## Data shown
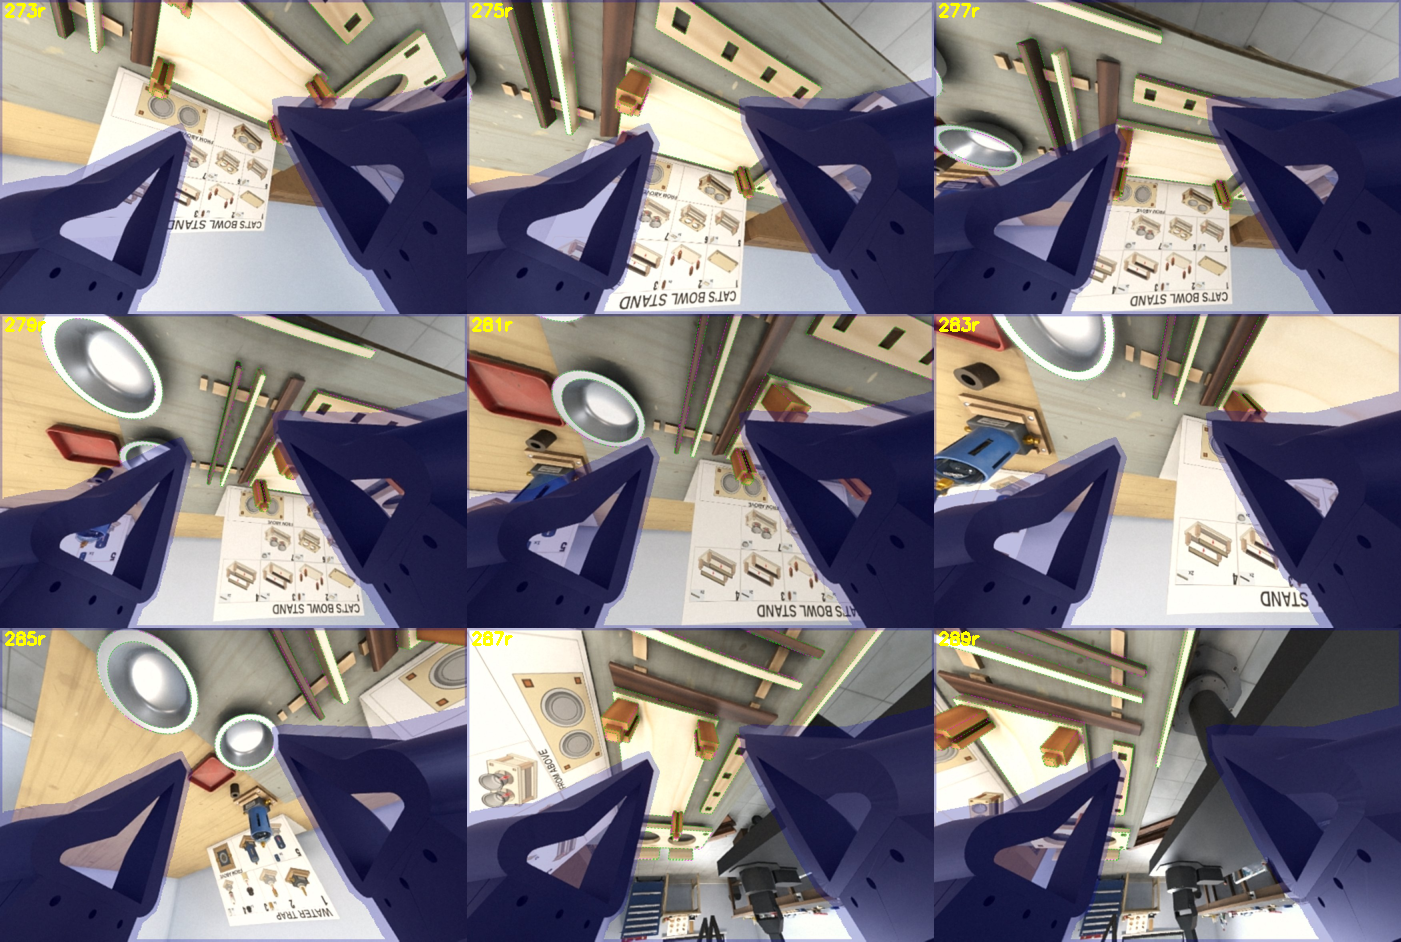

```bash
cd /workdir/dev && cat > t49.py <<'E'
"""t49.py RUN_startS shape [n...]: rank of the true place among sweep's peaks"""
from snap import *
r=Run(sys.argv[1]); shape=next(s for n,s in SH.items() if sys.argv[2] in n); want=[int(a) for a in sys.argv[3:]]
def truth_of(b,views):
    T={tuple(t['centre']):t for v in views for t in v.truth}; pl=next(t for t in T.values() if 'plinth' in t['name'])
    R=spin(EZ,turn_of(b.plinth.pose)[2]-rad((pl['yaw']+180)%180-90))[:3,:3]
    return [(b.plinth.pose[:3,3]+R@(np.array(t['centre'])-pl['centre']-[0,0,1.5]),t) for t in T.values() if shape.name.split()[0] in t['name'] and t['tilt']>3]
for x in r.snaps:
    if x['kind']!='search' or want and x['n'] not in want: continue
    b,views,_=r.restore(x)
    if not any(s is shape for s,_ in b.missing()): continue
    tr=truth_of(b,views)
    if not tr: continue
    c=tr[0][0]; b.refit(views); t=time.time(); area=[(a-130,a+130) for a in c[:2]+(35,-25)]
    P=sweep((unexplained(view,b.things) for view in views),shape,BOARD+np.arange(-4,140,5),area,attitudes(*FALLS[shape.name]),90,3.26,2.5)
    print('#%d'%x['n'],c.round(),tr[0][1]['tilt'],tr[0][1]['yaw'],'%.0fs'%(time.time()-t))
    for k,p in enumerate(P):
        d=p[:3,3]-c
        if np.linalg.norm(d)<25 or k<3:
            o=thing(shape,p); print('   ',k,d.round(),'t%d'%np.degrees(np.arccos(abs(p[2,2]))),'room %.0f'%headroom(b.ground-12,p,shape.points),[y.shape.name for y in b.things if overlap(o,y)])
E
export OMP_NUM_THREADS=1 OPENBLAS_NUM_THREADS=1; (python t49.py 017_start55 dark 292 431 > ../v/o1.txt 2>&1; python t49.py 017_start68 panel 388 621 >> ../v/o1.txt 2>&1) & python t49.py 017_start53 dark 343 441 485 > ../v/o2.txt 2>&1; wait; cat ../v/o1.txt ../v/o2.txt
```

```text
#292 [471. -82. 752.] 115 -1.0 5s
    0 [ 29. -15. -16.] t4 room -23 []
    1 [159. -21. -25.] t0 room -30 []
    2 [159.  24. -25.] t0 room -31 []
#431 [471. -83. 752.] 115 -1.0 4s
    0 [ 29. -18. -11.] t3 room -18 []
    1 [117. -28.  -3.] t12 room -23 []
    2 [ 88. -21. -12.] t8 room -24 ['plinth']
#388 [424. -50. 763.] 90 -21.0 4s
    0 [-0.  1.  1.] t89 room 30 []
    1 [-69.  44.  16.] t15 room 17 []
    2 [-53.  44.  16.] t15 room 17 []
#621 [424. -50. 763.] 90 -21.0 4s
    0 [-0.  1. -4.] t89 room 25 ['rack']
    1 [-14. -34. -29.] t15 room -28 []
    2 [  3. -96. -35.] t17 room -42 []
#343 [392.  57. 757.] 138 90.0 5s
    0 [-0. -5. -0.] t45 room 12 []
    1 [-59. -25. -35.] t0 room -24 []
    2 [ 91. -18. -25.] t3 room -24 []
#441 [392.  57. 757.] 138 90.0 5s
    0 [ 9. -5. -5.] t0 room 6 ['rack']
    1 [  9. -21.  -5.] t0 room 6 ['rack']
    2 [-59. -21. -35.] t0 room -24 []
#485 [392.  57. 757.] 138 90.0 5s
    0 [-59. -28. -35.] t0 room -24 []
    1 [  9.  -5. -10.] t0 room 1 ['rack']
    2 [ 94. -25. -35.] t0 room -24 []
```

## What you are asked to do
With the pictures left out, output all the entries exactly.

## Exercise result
```bash
cd /workdir/dev && cat > t49.py <<'E'
"""t49.py RUN_startS shape [n...]: rank of the true place among sweep's peaks"""
from snap import *
r=Run(sys.argv[1]); shape=next(s for n,s in SH.items() if sys.argv[2] in n); want=[int(a) for a in sys.argv[3:]]
def truth_of(b,views):
    T={tuple(t['centre']):t for v in views for t in v.truth}; pl=next(t for t in T.values() if 'plinth' in t['name'])
    R=spin(EZ,turn_of(b.plinth.pose)[2]-rad((pl['yaw']+180)%180-90))[:3,:3]
    return [(b.plinth.pose[:3,3]+R@(np.array(t['centre'])-pl['centre']-[0,0,1.5]),t) for t in T.values() if shape.name.split()[0] in t['name'] and t['tilt']>3]
for x in r.snaps:
    if x['kind']!='search' or want and x['n'] not in want: continue
    b,views,_=r.restore(x)
    if not any(s is shape for s,_ in b.missing()): continue
    tr=truth_of(b,views)
    if not tr: continue
    c=tr[0][0]; b.refit(views); t=time.time(); area=[(a-130,a+130) for a in c[:2]+(35,-25)]
    P=sweep((unexplained(view,b.things) for view in views),shape,BOARD+np.arange(-4,140,5),area,attitudes(*FALLS[shape.name]),90,3.26,2.5)
    print('#%d'%x['n'],c.round(),tr[0][1]['tilt'],tr[0][1]['yaw'],'%.0fs'%(time.time()-t))
    for k,p in enumerate(P):
        d=p[:3,3]-c
        if np.linalg.norm(d)<25 or k<3:
            o=thing(shape,p); print('   ',k,d.round(),'t%d'%np.degrees(np.arccos(abs(p[2,2]))),'room %.0f'%headroom(b.ground-12,p,shape.points),[y.shape.name for y in b.things if overlap(o,y)])
E
export OMP_NUM_THREADS=1 OPENBLAS_NUM_THREADS=1; (python t49.py 017_start55 dark 292 431 > ../v/o1.txt 2>&1; python t49.py 017_start68 panel 388 621 >> ../v/o1.txt 2>&1) & python t49.py 017_start53 dark 343 441 485 > ../v/o2.txt 2>&1; wait; cat ../v/o1.txt ../v/o2.txt
```

```text
#292 [471. -82. 752.] 115 -1.0 5s
    0 [ 29. -15. -16.] t4 room -23 []
    1 [159. -21. -25.] t0 room -30 []
    2 [159.  24. -25.] t0 room -31 []
#431 [471. -83. 752.] 115 -1.0 4s
    0 [ 29. -18. -11.] t3 room -18 []
    1 [117. -28.  -3.] t12 room -23 []
    2 [ 88. -21. -12.] t8 room -24 ['plinth']
#388 [424. -50. 763.] 90 -21.0 4s
    0 [-0.  1.  1.] t89 room 30 []
    1 [-69.  44.  16.] t15 room 17 []
    2 [-53.  44.  16.] t15 room 17 []
#621 [424. -50. 763.] 90 -21.0 4s
    0 [-0.  1. -4.] t89 room 25 ['rack']
    1 [-14. -34. -29.] t15 room -28 []
    2 [  3. -96. -35.] t17 room -42 []
#343 [392.  57. 757.] 138 90.0 5s
    0 [-0. -5. -0.] t45 room 12 []
    1 [-59. -25. -35.] t0 room -24 []
    2 [ 91. -18. -25.] t3 room -24 []
#441 [392.  57. 757.] 138 90.0 5s
    0 [ 9. -5. -5.] t0 room 6 ['rack']
    1 [  9. -21.  -5.] t0 room 6 ['rack']
    2 [-59. -21. -35.] t0 room -24 []
#485 [392.  57. 757.] 138 90.0 5s
    0 [-59. -28. -35.] t0 room -24 []
    1 [  9.  -5. -10.] t0 room 1 ['rack']
    2 [ 94. -25. -35.] t0 room -24 []
```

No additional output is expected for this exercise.